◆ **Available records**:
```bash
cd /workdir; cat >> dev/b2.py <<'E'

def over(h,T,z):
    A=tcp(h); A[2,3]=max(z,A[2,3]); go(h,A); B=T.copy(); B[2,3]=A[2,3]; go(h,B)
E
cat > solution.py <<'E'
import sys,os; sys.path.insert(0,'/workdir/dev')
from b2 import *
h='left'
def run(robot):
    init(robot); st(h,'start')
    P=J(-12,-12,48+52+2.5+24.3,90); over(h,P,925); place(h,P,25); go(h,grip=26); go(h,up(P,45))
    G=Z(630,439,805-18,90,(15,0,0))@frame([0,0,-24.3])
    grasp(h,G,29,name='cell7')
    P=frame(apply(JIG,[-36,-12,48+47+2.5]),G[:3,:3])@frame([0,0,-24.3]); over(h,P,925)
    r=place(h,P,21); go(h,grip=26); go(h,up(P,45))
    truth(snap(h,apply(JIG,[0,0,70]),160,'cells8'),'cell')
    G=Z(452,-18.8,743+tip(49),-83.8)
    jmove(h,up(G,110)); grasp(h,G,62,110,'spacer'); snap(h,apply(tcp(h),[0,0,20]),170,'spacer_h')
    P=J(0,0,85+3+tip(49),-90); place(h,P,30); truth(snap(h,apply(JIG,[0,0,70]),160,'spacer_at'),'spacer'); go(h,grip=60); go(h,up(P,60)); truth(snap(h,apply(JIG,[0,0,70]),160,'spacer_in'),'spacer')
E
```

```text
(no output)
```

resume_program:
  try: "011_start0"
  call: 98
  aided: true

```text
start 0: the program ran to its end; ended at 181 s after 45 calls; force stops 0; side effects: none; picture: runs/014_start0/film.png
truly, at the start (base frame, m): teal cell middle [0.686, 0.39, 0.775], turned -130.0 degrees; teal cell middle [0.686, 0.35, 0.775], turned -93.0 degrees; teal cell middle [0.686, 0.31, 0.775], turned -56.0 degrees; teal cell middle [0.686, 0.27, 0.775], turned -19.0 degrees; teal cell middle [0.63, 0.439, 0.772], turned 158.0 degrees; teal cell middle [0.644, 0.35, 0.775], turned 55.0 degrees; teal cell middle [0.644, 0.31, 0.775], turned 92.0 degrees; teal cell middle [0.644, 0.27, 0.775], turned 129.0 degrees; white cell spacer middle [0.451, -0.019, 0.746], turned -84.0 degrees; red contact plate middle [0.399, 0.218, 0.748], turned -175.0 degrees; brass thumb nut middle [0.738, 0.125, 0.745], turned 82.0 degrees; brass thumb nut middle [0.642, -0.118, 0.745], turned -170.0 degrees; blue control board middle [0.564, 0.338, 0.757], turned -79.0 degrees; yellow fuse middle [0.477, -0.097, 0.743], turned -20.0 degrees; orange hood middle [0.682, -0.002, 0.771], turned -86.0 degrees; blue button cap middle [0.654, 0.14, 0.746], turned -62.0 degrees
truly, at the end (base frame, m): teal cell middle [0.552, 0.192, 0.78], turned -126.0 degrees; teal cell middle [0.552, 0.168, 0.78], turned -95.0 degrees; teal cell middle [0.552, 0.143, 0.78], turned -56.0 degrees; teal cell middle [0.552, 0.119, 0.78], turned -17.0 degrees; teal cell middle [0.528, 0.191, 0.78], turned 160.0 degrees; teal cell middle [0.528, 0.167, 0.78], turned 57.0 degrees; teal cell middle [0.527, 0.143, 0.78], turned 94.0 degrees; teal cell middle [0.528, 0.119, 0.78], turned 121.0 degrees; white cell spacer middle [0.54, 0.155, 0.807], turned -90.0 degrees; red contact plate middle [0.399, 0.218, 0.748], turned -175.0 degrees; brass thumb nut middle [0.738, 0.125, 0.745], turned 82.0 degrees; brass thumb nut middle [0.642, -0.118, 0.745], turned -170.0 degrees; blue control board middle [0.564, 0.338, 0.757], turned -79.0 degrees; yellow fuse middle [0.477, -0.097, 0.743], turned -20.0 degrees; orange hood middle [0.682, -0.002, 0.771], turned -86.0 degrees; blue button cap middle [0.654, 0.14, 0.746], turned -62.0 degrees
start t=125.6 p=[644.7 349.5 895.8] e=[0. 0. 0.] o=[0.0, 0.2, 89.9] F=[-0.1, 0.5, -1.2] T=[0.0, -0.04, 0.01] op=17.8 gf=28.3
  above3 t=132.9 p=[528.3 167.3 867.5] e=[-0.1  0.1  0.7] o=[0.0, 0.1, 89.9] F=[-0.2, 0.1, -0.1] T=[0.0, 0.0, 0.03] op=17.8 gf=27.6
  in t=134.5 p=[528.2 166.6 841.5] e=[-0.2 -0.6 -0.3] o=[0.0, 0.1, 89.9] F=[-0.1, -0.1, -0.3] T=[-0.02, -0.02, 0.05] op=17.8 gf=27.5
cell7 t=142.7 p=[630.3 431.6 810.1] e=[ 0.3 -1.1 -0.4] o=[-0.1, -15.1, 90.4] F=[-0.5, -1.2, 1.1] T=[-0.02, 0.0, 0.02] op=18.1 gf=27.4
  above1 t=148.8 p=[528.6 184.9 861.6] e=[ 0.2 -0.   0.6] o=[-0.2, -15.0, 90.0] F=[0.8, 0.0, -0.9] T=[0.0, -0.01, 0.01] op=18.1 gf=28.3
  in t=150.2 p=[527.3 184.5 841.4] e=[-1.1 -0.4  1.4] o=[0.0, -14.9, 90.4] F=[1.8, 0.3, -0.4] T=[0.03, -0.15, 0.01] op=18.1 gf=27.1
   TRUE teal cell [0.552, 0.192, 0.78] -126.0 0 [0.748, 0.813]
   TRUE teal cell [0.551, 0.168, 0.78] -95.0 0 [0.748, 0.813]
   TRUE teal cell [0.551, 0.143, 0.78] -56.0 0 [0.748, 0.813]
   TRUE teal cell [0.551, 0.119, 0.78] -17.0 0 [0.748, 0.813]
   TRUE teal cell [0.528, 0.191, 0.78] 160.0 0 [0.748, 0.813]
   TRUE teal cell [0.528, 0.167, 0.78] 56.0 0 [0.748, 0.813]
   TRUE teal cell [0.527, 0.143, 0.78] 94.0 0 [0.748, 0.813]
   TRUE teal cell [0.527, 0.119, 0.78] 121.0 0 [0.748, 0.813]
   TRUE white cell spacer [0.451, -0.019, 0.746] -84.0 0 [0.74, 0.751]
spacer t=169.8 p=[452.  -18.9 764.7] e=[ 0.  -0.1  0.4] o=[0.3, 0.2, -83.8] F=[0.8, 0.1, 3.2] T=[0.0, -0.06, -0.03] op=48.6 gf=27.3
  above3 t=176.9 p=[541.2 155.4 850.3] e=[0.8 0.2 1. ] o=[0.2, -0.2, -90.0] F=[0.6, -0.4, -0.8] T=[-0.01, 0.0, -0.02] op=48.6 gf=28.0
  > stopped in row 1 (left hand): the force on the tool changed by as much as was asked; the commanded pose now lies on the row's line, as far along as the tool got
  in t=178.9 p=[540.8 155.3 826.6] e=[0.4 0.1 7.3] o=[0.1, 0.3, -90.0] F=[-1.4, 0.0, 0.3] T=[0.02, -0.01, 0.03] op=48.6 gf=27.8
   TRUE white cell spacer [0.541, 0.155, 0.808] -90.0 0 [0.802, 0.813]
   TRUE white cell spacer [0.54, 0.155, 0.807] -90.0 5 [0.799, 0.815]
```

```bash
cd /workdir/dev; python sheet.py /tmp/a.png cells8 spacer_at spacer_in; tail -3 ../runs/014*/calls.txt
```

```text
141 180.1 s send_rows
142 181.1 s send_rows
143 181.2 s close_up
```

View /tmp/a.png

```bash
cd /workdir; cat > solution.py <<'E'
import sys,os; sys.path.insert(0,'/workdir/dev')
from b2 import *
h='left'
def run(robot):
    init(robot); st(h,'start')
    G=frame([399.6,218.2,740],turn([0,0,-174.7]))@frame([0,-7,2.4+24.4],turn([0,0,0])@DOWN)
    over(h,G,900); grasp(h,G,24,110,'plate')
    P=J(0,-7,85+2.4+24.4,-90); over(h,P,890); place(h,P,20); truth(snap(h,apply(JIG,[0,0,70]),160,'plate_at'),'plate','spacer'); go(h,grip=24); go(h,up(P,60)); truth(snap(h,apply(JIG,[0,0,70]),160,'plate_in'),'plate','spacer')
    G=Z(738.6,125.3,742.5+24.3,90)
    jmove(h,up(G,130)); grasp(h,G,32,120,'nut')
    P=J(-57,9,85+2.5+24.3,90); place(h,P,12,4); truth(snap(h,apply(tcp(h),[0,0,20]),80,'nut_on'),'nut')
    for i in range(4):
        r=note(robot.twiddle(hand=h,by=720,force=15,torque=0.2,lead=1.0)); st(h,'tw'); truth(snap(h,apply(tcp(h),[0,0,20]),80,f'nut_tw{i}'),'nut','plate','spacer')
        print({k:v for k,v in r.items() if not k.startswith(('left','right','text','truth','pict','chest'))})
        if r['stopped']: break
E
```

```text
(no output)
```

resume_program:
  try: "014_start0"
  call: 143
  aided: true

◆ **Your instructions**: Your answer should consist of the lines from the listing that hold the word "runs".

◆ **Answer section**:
start 0: the program ran to its end; ended at 181 s after 45 calls; force stops 0; side effects: none; picture: runs/014_start0/film.png
cd /workdir/dev; python sheet.py /tmp/a.png cells8 spacer_at spacer_in; tail -3 ../runs/014*/calls.txt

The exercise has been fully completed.